Syn. rétinoschisis idiopathique des jeunes sujets

sélection préconceptionnelle du sexe fœtal l.f.

preconceptional embryo sexing

Séparation, par cytométrie de flux, des spermatozoïdes selon leur chromosome sexuel, X ou Y, afin de ne féconder les ovocytes, in vivo ou in vitro, qu'avec les spermatozoïdes choisis, tous X ou tous Y et obtenir ainsi des embryons de sexe préétabli.
Imaginée pour éviter la transmission de maladies génétiques liées au sexe, cette méthode se heurte en fait à l'imperfection du tri des spermatozoïdes. Elle pose des problèmes d’éthique.

eugénisme

sexe n.m.

sex, gender

1) Ensemble des éléments anatomiques et fonctionnels qui distinguent le mâle de la femelle et qui, dans les espèces supérieures, sont généralement portés par des individus différents.
2) Ensemble des individus de même sexe (le sexe masculin, le sexe féminin).
3) Ensemble des organes génitaux externes impliqués dans la copulation.

sexe anatomique l.m.

morphological sex

Ensemble des caractères définis par le sexe génital interne et le sexe génital externe, déterminant la différence entre les hommes et les femmes.
Les caractères sexuels primaires, présents à la naissance, se développent à la puberté et se complètent en caractères sexuels secondaires qui achèvent la distinction morphologique entre les individus des deux sexes.

Syn. sexe somatique, sexe physique, sexe phénotypique

sexe chromatinien l.m.

nuclear sex

Sexe déterminé par la présence dans le noyau cellulaire, chez la femme mais non chez l’homme, d'un corpuscule aussi appelé corpuscule de Barr, représentant probablement la masse des deux chromosomes sexuels,.

Syn. sexe nucléaire

Barr (corpuscule de)

sexe chromosomique l.m.

genetic sex

Sexe défini par la nature des chromosomes sexuels, XX pour le sexe féminin et XY pour le sexe masculin.
Il est déterminé, dès la fécondation, par la matrice du chromosome sexuel du spermatozoïde paternel : un spermatozoïde porteur d'un chromosome sexuel Y donne naissance à un garçon, un spermatozoïde porteur d’un chromosome X engendre une fille, puisque l’ovocyte porte, lui, toujours un chromosome X. Les gonocytes, ou cellules sexuelles primordiales, qui sont ainsi génétiquement douées d'une potentialité mâle ou femelle, orientent ultérieurement le sexe gonadique.

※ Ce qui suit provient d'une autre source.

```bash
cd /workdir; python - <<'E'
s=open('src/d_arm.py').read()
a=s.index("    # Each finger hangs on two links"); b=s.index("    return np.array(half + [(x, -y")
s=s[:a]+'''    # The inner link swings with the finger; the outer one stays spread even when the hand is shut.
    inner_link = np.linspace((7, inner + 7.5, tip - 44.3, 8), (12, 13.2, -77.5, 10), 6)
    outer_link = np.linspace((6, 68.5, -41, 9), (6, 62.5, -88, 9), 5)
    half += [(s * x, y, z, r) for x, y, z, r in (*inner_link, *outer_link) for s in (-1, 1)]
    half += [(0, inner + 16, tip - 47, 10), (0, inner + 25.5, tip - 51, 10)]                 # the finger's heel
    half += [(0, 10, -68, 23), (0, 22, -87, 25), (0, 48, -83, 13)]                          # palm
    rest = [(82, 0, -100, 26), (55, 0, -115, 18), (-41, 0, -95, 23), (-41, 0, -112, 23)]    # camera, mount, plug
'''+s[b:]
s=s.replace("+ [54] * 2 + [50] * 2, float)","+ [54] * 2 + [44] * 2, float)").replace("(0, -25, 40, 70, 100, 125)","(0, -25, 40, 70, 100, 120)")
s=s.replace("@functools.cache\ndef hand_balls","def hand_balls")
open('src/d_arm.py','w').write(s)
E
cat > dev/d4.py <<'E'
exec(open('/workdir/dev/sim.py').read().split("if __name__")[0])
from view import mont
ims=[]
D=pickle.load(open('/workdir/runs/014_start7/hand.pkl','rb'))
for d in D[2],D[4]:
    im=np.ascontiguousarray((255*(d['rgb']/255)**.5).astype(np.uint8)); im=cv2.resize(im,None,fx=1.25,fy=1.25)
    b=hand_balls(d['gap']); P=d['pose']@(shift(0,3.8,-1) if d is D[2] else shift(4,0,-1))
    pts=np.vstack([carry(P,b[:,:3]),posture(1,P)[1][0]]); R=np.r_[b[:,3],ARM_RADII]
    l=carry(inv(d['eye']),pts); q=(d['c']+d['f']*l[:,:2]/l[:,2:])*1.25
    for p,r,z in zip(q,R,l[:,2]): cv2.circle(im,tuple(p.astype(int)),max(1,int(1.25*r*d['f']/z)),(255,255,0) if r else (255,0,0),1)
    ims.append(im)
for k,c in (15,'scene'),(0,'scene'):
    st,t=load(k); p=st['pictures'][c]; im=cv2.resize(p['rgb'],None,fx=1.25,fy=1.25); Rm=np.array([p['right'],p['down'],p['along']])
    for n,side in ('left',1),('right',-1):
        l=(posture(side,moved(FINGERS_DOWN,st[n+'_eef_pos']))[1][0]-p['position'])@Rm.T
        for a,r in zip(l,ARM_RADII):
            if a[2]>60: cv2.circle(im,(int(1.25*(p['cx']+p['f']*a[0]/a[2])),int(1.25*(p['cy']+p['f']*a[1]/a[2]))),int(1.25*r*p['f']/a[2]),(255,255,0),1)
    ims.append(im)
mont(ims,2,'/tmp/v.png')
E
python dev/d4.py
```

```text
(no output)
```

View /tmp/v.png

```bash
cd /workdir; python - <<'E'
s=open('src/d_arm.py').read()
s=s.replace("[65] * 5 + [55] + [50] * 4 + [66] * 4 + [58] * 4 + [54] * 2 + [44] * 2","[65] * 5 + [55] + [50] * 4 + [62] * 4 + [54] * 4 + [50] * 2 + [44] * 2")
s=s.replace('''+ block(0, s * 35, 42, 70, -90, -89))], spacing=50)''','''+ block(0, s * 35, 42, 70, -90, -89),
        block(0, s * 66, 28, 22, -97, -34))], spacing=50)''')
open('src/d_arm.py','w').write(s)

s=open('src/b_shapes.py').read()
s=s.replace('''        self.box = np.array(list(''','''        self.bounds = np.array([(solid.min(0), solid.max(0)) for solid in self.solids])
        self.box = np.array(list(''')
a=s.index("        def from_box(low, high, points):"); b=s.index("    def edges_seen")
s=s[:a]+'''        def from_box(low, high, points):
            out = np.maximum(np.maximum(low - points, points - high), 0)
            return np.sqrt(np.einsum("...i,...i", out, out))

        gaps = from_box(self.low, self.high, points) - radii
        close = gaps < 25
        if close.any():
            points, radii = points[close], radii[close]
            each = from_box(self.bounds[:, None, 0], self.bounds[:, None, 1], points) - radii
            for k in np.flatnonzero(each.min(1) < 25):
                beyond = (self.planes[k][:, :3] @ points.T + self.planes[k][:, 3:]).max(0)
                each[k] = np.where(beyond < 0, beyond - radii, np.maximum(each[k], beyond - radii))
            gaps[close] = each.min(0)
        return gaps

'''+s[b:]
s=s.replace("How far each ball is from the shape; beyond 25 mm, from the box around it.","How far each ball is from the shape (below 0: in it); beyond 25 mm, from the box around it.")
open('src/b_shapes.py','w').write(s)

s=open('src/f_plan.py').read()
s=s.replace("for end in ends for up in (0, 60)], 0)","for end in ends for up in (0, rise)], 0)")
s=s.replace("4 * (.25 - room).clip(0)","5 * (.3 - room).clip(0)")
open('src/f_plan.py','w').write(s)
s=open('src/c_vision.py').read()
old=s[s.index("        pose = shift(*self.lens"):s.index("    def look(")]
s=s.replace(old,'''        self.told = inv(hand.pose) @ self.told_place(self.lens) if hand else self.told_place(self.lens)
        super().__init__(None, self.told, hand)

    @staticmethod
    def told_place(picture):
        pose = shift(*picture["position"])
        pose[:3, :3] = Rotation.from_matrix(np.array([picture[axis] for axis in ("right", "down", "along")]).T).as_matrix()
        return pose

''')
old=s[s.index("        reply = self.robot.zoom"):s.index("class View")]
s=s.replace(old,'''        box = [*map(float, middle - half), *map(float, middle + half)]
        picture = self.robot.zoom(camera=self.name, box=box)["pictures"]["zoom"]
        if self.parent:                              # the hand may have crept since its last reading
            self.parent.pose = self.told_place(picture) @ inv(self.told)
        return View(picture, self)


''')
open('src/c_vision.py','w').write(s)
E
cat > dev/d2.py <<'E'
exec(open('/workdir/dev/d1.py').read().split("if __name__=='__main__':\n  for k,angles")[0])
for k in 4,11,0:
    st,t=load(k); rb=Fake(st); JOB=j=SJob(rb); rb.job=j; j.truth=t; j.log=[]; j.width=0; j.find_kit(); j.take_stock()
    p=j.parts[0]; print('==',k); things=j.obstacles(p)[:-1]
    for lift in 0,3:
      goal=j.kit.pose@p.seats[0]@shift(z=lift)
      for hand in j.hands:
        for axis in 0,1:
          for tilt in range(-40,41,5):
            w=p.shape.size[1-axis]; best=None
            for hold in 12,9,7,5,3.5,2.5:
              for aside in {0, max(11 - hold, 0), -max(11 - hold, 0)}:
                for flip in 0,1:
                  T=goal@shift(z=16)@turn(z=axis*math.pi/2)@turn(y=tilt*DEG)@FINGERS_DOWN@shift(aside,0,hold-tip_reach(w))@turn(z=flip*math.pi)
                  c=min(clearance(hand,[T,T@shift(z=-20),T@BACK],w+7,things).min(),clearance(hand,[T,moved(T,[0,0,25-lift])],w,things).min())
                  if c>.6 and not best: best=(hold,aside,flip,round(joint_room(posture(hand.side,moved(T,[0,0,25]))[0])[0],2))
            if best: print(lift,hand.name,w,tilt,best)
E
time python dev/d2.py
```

Syn. sexe génétique, sexe gonosomique

sexe comportemental l.m.

sexe psychologique

sexe d'état civil l.m.

legal sex

Sexe officiel sous lequel l'enfant a été déclaré lors de sa naissance au service chargé des actes de l'état civil dans une commune.
Cette déclaration définit l'ensemble des qualités et des droits civils d'une personne. Le sexe de la personne peut être modifié par décision de justice si l'évolution de l'enfant prouve qu'une erreur a été commise lors de la déclaration de naissance.

Syn. sexe légal

sexe génétique l.m.

genetic sex

sexe chromosomique

sexe génital externe l.m.

external genitalia

Sexe défini par l'anatomie des organes génitaux externes.
Il détermine normalement le sexe légal et l'état civil. Au cours du développement embryonnaire, le sillon urogénital indifférencié se transforme en organes génitaux externes masculins ou féminins entre le 60ème jour et le 5ème mois de la vie intra-utérine.

Syn. sexe urogénital, sexe gonadophorique

sexe génital interne l.m.

internal genitalia

Sexe défini par l'anatomie des organes génitaux internes.
Lors du développement embryonnaire, les canaux gonadophoriques se transforment en canaux déférents et vésicules séminales ou bien en utérus et partie supérieure du vagin, entre le 50ème et le 60ème jour de la vie intra-utérine.